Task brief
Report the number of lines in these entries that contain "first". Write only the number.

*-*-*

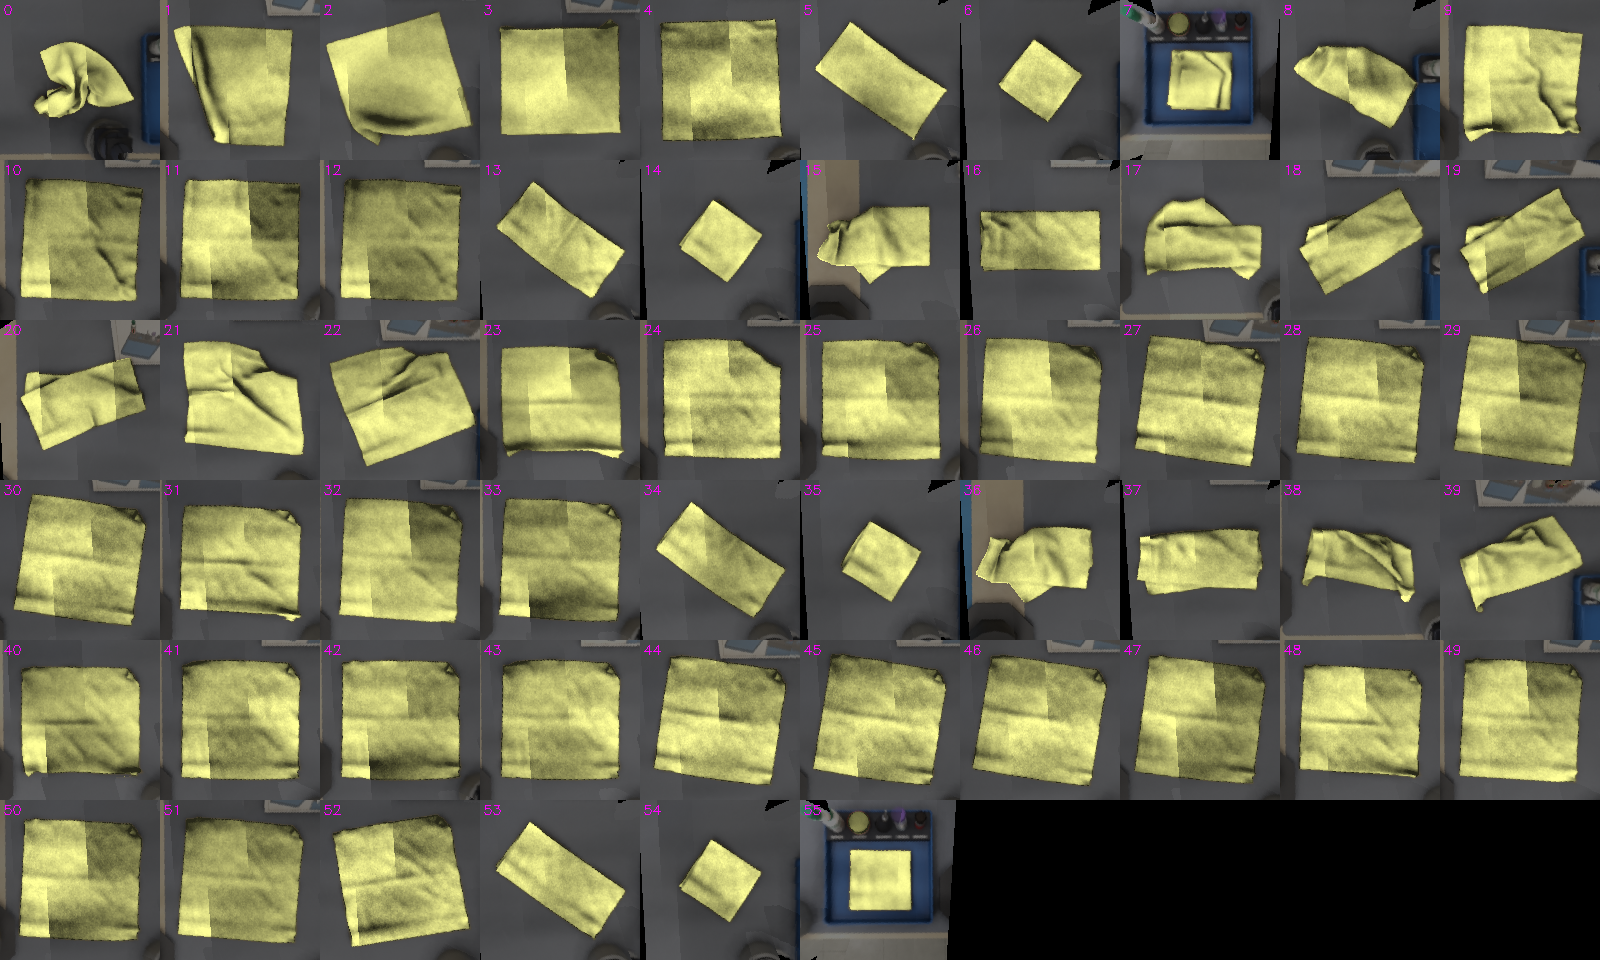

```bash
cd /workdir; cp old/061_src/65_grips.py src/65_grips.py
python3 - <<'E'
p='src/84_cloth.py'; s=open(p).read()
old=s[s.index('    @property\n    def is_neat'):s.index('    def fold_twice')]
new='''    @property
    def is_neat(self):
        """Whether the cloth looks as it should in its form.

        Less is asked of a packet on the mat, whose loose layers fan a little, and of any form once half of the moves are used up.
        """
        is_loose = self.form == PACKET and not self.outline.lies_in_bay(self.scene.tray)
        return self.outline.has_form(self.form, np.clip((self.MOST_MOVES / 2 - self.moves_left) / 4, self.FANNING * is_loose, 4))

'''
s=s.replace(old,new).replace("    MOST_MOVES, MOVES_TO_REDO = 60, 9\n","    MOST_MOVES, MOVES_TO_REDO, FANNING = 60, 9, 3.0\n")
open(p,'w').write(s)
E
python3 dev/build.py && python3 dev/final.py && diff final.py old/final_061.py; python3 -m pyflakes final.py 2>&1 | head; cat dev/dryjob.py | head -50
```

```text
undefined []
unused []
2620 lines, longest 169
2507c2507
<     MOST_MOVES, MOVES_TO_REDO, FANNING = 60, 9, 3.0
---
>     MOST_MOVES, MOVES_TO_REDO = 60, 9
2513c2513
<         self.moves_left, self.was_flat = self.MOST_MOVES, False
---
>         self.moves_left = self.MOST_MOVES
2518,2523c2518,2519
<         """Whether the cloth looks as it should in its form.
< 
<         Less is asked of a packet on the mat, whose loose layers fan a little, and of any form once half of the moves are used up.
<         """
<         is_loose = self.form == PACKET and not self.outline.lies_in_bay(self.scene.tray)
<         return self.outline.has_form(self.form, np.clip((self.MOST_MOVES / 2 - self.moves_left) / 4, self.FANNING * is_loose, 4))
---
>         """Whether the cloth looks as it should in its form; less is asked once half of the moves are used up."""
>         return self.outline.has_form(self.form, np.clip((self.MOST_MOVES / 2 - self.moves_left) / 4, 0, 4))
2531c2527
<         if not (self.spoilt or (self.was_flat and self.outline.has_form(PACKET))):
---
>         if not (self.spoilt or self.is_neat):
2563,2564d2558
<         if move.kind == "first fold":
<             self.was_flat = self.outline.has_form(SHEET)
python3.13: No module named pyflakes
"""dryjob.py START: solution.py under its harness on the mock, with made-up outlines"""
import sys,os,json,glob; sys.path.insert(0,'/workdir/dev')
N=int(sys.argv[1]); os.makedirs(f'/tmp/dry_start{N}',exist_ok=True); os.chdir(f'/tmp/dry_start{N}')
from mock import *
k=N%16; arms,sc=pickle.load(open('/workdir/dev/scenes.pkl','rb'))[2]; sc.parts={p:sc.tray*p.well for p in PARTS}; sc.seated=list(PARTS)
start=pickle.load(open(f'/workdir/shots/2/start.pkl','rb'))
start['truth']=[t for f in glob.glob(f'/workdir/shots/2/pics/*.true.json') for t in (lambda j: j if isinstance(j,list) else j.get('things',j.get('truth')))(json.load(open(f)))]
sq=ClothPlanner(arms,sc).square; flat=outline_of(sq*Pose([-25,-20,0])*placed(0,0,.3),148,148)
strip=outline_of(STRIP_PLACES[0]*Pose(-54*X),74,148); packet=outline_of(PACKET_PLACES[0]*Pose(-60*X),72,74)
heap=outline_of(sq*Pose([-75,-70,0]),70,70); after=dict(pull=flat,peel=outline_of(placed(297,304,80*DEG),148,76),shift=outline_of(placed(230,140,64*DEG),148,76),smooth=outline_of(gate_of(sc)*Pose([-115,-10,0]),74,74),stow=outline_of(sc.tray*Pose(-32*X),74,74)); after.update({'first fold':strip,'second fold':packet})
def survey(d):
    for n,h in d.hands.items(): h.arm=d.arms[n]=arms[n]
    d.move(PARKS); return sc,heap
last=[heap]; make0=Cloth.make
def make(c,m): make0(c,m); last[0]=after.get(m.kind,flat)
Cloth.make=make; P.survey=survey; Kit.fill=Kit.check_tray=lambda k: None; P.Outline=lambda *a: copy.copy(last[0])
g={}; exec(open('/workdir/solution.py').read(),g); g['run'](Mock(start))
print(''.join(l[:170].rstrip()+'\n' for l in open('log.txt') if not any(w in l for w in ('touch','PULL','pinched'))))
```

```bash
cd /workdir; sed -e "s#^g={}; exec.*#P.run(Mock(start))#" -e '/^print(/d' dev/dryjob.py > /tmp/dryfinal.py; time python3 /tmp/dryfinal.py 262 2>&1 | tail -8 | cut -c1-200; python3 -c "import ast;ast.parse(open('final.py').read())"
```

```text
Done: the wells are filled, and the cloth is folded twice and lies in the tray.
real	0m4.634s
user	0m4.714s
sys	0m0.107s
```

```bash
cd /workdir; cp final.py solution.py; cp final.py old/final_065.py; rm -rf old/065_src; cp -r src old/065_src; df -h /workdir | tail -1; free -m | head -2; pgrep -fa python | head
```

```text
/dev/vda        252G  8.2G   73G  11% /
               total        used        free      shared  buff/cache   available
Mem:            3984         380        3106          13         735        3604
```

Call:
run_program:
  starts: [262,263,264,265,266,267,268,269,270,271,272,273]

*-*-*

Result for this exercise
2